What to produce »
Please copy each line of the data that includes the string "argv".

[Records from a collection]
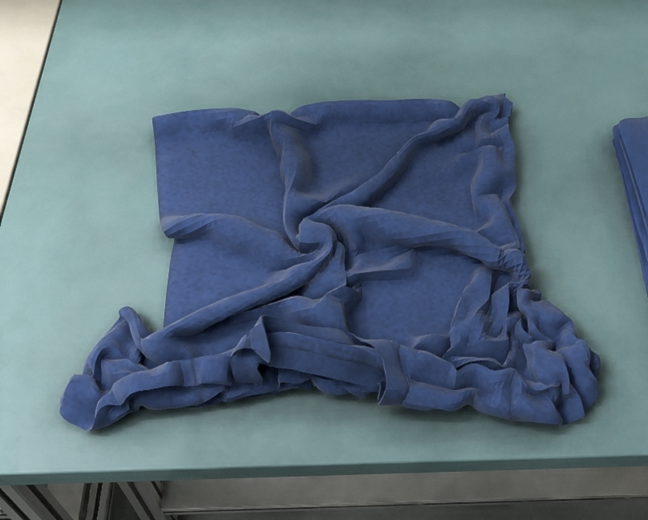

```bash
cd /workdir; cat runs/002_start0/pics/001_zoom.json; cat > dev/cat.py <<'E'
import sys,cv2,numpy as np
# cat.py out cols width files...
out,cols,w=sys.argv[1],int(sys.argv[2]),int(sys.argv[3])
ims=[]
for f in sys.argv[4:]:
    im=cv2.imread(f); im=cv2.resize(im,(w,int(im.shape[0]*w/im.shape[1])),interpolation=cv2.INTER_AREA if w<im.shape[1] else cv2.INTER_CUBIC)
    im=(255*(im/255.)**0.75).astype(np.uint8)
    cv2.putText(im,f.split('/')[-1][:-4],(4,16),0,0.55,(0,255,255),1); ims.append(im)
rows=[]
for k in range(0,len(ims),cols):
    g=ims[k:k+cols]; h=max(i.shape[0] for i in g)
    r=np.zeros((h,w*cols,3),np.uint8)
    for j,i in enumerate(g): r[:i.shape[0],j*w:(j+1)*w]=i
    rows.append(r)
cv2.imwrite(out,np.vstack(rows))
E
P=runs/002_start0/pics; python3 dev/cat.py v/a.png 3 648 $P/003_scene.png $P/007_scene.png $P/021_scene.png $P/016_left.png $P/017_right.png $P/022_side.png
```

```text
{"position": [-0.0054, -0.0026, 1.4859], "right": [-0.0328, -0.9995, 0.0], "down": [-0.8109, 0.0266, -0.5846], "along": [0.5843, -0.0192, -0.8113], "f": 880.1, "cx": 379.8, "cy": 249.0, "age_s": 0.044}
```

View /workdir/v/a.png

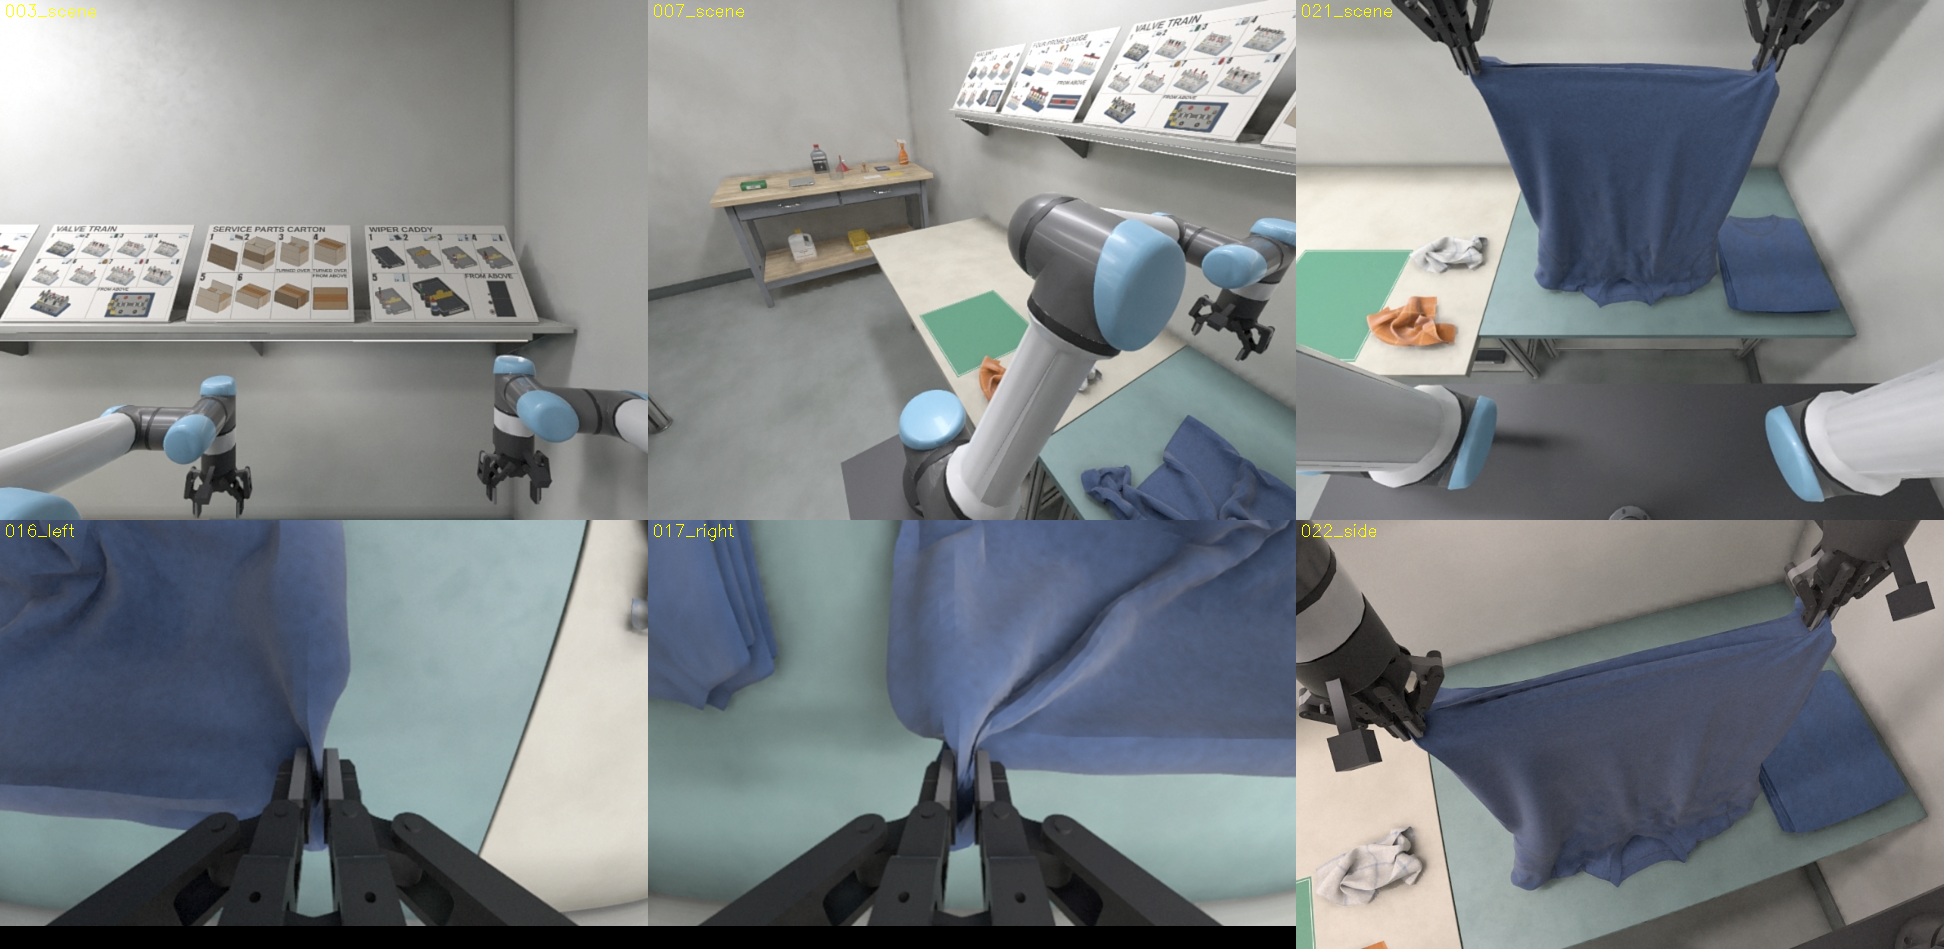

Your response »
out,cols,w=sys.argv[1],int(sys.argv[2]),int(sys.argv[3])
for f in sys.argv[4:]:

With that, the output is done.